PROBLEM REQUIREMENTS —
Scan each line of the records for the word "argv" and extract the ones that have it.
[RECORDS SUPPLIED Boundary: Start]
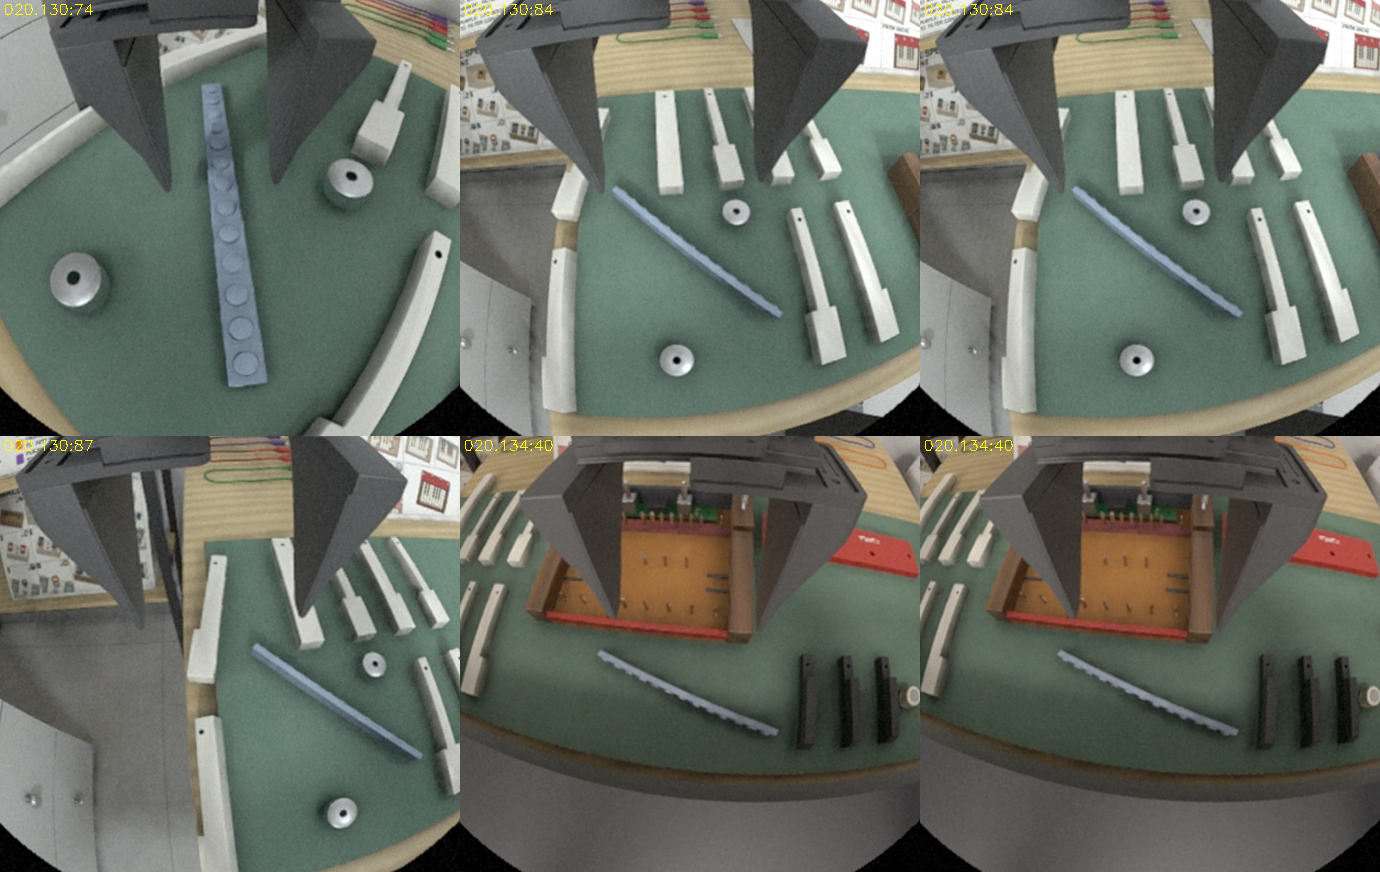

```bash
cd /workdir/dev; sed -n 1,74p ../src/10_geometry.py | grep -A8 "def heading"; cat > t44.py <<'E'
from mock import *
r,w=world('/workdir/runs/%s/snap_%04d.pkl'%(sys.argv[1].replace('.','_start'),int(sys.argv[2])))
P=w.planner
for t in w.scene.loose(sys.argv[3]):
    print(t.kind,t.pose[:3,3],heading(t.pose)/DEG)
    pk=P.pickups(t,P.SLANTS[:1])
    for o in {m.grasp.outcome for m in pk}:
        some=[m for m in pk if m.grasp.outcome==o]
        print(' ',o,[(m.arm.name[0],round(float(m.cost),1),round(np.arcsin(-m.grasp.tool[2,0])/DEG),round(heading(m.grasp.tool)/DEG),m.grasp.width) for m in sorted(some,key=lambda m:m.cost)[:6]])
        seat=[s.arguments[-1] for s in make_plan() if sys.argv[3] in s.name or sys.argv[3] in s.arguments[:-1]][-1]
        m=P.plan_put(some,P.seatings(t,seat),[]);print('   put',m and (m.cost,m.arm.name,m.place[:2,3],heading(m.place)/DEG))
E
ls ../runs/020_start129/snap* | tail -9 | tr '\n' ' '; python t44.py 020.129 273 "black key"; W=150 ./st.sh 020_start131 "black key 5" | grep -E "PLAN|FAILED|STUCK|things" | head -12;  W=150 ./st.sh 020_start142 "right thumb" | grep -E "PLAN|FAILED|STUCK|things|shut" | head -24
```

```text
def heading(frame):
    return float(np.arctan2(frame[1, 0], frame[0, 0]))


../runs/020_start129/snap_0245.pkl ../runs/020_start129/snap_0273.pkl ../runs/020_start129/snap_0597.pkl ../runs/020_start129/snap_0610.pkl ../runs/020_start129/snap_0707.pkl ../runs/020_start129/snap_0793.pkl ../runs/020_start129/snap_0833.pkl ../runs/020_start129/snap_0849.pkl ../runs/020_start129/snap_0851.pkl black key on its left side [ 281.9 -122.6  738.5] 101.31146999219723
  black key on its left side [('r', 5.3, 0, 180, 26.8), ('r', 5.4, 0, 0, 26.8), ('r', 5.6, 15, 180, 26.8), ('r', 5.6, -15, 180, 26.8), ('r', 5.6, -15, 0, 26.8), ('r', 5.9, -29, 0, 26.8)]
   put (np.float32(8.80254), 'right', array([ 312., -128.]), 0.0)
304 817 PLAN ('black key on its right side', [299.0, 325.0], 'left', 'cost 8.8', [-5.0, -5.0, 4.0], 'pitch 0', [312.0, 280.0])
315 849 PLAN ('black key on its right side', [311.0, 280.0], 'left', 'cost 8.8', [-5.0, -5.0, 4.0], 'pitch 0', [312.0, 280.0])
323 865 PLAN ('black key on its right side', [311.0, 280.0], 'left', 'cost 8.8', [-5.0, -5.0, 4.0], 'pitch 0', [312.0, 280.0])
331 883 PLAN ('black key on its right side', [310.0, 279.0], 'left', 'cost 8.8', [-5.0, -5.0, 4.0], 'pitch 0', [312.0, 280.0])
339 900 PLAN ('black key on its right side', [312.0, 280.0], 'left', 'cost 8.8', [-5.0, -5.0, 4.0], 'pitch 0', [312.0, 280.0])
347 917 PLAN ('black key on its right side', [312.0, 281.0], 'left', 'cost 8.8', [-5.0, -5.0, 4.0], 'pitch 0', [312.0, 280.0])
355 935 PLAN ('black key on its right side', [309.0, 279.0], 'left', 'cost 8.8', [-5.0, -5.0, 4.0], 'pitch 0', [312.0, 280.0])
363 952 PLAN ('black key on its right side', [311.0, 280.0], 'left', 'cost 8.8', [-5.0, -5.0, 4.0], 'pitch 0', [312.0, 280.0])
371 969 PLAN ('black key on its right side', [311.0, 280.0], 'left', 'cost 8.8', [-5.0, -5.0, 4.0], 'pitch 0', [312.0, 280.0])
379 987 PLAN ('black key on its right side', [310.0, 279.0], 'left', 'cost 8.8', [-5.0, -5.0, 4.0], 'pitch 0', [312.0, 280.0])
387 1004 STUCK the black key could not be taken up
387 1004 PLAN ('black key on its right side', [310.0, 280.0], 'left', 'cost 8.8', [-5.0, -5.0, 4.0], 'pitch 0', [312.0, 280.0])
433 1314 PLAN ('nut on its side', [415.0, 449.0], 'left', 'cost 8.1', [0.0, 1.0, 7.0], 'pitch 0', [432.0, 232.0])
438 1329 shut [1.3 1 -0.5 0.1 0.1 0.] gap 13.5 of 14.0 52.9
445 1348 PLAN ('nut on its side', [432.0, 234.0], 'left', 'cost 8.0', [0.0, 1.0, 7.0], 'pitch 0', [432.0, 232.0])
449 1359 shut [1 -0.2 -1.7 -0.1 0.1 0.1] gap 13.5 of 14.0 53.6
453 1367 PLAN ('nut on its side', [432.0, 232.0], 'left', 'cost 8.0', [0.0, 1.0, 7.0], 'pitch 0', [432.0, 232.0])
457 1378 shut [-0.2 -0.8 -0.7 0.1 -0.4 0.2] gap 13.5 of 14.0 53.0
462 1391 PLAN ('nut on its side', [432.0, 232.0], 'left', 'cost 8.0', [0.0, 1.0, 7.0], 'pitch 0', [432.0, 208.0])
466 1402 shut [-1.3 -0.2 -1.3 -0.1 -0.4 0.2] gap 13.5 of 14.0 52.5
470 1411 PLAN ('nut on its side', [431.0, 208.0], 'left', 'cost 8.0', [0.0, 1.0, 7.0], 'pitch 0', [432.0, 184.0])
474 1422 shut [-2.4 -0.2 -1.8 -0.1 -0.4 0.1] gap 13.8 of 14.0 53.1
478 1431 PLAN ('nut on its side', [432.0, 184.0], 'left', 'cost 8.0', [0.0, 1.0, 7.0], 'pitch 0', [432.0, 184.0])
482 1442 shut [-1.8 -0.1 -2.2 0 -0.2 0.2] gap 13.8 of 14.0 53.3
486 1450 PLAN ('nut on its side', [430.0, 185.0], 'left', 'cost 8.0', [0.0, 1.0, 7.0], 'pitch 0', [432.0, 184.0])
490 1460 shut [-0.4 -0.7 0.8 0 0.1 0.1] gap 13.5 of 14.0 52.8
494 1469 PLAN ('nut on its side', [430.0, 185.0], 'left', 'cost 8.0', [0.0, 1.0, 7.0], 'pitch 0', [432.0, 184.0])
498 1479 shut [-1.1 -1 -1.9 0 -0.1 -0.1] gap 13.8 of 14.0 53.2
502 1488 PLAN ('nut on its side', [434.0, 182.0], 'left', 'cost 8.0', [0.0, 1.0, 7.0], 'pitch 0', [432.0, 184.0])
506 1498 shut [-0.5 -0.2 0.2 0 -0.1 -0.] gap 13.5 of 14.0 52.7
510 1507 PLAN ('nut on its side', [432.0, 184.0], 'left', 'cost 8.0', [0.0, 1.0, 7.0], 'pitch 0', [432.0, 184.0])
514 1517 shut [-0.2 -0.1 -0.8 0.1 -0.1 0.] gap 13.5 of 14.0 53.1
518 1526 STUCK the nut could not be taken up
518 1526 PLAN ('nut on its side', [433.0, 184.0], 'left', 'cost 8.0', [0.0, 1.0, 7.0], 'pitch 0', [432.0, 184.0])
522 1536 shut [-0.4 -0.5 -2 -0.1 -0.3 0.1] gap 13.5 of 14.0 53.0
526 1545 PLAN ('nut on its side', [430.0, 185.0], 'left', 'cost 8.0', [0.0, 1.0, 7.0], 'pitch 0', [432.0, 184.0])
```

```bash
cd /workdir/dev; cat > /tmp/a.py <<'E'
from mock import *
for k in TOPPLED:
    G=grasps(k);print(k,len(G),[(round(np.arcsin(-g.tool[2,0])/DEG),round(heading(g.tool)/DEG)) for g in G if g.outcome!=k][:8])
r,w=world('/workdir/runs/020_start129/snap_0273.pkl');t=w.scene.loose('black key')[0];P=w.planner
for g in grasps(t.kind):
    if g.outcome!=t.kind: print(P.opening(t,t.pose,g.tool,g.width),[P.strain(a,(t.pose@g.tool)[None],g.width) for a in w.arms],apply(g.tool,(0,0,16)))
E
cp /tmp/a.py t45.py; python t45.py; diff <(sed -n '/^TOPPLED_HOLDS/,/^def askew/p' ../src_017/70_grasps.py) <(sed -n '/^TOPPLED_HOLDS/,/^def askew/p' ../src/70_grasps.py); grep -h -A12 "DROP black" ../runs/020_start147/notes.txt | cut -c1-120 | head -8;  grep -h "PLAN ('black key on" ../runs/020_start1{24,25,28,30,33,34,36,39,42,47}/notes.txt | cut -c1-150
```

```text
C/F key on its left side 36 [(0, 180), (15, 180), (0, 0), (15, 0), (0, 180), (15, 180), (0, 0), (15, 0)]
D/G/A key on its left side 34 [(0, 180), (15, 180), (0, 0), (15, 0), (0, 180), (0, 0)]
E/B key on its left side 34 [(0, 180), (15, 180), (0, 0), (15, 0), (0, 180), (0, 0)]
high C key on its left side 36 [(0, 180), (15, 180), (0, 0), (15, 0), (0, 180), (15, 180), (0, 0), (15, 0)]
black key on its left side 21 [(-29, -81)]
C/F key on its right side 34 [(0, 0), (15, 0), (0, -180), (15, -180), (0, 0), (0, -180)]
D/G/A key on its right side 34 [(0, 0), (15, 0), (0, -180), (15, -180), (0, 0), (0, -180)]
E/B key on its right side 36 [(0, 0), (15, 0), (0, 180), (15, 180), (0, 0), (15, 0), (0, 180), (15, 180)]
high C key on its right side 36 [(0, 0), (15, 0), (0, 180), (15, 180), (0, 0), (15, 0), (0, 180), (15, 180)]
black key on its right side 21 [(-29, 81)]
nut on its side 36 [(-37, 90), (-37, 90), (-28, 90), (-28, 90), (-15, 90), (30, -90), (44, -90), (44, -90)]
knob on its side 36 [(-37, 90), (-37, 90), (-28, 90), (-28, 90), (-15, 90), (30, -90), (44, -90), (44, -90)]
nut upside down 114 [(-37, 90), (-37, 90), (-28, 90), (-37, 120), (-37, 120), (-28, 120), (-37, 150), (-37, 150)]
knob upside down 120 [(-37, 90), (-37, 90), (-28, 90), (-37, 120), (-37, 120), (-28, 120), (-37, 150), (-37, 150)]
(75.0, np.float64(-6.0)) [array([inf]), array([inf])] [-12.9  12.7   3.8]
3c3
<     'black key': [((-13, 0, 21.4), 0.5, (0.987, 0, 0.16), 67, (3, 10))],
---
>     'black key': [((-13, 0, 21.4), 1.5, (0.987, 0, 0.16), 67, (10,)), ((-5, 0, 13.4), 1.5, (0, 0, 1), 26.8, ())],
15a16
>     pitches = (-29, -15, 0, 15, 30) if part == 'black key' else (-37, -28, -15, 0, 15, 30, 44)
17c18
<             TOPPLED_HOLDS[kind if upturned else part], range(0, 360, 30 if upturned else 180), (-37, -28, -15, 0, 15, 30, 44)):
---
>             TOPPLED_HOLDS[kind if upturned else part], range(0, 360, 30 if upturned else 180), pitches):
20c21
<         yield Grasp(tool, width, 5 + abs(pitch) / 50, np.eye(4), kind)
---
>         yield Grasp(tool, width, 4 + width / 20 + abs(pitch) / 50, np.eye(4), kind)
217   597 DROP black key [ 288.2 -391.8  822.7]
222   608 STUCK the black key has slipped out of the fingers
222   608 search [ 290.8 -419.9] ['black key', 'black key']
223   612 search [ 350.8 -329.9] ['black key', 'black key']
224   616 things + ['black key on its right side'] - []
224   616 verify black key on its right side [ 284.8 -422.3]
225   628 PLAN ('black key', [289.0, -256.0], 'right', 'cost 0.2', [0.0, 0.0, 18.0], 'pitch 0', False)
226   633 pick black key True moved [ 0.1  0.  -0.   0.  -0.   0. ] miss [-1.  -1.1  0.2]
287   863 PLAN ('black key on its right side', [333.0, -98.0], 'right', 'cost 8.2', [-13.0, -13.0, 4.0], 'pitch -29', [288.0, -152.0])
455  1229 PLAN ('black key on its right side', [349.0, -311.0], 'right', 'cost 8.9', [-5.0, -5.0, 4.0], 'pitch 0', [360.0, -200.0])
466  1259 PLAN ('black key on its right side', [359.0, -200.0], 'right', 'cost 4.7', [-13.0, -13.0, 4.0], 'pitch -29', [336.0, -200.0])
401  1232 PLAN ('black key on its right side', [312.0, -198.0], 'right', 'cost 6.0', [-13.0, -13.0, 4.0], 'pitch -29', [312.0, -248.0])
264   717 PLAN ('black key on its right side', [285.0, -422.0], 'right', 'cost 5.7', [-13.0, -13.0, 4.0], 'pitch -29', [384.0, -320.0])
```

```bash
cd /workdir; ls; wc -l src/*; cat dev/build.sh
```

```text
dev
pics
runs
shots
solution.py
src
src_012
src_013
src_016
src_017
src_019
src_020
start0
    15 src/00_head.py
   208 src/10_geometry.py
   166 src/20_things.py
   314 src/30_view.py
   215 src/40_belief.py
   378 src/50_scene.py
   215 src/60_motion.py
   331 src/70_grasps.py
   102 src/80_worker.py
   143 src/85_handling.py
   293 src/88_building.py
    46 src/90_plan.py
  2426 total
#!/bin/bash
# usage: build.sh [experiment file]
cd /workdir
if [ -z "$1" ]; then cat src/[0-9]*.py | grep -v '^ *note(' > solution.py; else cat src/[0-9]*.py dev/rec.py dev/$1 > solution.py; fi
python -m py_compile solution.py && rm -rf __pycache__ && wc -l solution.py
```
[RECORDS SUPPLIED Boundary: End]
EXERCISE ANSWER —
r,w=world('/workdir/runs/%s/snap_%04d.pkl'%(sys.argv[1].replace('.','_start'),int(sys.argv[2])))
for t in w.scene.loose(sys.argv[3]):
        seat=[s.arguments[-1] for s in make_plan() if sys.argv[3] in s.name or sys.argv[3] in s.arguments[:-1]][-1]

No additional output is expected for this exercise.